The by-products of fatty acids, called eicosanoids, can be either anti- or pro-inflammatory.2 Enzymes involved in these conversions are active on both omega-3 and omega-6 fatty acids, but have a preference for omega-3 conversion, providing enough omega-3s are available. Omega-3 conversion promotes the anti-inflammatory eicosanoids created from EPA and DHA. When too high a proportion of omega-6 is present, conversion into longer chain molecules results in inflated numbers of pro-inflammatory by-products.2 This illustrates the importance of achieving a better balance of omega-3 to omega-6 in the diet, which is something a modern western diet does not typically promote.3
While there is no agreed daily allowance for omega-3s, Dr Jahn illustrated the challenge of eating enough to ingest 1,000mg of EPA and DHA per day. This would equate to 3.8 cans of tuna, or 15 ounces of haddock a day. When put like this, for those patients wanting to increase their daily intake, the option of getting the same 1,000mg dose from just one teaspoon of liquid fish oil becomes attractive. Differences in the form of omega-3 supplements were also discussed, sharing how the natural triglyceride form, and the processed ethyl ester form, are absorbed differently by the body. While both versions substantially raise the amount of omega-3 present compared to placebo, the natural triglyceride form is absorbed at significantly higher levels than ethyl ester versions.4
Efficacy of omega-3 supplementation in dry eye disease was covered, contrasting the results of the DREAM study where the group receiving omega-3s did not have significantly better outcomes after one year compared to the olive-oil taking placebo,5 with the conclusions of a recent meta-analysis of seventeen studies.6 The meta-analysis of data from more than three thousand subjects found that dry eye symptoms and signs are significantly improved with omega-3 supplementation, and that omega-3s may be an effective treatment for dry eye disease.6
To end the talk, Dr Capogna shared some tips on how to implement nutrition advice and supplements into optometric practice. Patients can complete a food journal to better understand their baseline diet, they can be educated on making general changes to their diet, decreasing their intake of omega-6s by reducing consumption of processed foods and vegetable oils, and increasing their exposure to omega-3 by eating more fish, green leafy vegetables, and walnuts. Salmon, arctic char, tuna, sardines and mackerel are all good sources of omega-3s. However, the speakers also discussed the importance of correct choices to avoid ingesting too many contaminants. In general, they said, small fish, which are naturally at the lower end of the food chain, tend to accumulate lower amounts of mercury than large fish. Ultimately in practice, all dry eye patients can be questioned about their diet and any known allergies to fish, educated on the importance of balancing their ratio of omega-3 and omega-6s, and, when required, given the recommendation to supplement their diet with omega-3s with either a supplement, food source (or, most likely) a combination of both.
REFERENCES:
- Jones L, Downie LE, Korb D, et al. TFOS DEWS II Management and Therapy Report. The ocular surface 2017;15:575-628.

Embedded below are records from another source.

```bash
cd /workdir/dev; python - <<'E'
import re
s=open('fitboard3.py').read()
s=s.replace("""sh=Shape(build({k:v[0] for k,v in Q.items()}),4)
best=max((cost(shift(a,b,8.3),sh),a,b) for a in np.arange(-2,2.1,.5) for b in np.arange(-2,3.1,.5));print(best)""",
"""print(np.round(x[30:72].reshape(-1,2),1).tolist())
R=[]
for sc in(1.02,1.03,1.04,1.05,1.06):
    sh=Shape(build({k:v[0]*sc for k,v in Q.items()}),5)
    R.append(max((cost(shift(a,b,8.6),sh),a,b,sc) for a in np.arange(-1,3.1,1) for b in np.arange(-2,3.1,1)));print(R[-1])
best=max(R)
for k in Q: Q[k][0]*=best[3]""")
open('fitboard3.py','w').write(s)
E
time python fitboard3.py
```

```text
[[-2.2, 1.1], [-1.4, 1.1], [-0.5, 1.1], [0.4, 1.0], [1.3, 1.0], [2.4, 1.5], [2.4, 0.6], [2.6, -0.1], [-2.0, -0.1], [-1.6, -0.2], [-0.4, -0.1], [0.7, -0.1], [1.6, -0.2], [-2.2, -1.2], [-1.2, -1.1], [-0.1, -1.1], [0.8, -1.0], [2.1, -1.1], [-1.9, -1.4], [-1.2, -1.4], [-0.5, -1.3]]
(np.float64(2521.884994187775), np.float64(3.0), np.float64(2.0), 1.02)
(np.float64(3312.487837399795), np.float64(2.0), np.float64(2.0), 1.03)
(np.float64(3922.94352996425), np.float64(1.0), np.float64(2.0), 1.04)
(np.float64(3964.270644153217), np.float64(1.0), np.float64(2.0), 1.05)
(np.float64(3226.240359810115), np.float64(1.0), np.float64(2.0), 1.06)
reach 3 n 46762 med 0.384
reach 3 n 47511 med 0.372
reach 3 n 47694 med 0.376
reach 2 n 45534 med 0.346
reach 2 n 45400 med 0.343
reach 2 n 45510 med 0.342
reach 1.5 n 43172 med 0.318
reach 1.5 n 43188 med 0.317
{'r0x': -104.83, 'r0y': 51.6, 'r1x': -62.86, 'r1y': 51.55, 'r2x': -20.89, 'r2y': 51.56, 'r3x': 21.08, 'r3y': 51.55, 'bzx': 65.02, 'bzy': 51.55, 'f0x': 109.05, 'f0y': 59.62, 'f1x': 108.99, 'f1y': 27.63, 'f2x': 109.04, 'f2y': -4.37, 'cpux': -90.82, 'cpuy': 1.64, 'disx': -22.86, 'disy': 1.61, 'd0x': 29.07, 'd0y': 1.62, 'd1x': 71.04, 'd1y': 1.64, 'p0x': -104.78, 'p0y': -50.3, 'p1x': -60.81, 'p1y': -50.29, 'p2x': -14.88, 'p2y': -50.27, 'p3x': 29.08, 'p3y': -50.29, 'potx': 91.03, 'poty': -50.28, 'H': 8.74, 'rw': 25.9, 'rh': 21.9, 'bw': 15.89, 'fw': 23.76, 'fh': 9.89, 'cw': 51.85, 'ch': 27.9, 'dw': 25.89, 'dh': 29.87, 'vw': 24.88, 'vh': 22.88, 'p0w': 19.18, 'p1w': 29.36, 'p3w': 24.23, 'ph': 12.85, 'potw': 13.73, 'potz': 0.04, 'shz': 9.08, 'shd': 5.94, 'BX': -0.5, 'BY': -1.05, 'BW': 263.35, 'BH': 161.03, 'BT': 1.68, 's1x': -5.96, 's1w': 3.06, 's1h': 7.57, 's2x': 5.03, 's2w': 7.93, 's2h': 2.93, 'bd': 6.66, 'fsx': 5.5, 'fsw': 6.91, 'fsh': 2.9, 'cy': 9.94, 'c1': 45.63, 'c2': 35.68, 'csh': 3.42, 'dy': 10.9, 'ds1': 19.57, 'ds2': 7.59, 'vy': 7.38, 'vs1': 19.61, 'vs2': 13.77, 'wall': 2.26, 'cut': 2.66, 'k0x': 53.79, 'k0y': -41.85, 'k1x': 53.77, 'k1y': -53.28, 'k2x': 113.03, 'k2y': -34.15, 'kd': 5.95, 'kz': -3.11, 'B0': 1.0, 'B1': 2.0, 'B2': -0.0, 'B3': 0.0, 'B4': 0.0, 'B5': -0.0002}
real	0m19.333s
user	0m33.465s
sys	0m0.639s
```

- Rosenberg ES, Asbell PA. Essential fatty acids in the treatment of dry eye. The ocular surface 2010;8:18-28.
- Simopoulos AP. An Increase in the Omega-6/Omega-3 Fatty Acid Ratio Increases the Risk for Obesity. Nutrients 2016;8:128-.
- Neubronner J, Schuchardt JP, Kressel G, et al. Enhanced increase of omega-3 index in response to long-term n-3 fatty acid supplementation from triacylglycerides versus ethyl esters. Eur J Clin Nutr 2011;65:247-54.
- Dry Eye A, Management Study Research G, Asbell PA, et al. n-3 Fatty Acid Supplementation for the Treatment of Dry Eye Disease. The New England journal of medicine 2018;378:1681-90.
- Giannaccare G, Pellegrini M, Sebastiani S, et al. Efficacy of Omega-3 Fatty Acid Supplementation for Treatment of Dry Eye Disease: A Meta-Analysis of Randomized Clinical Trials. Cornea 2019;38:565-73.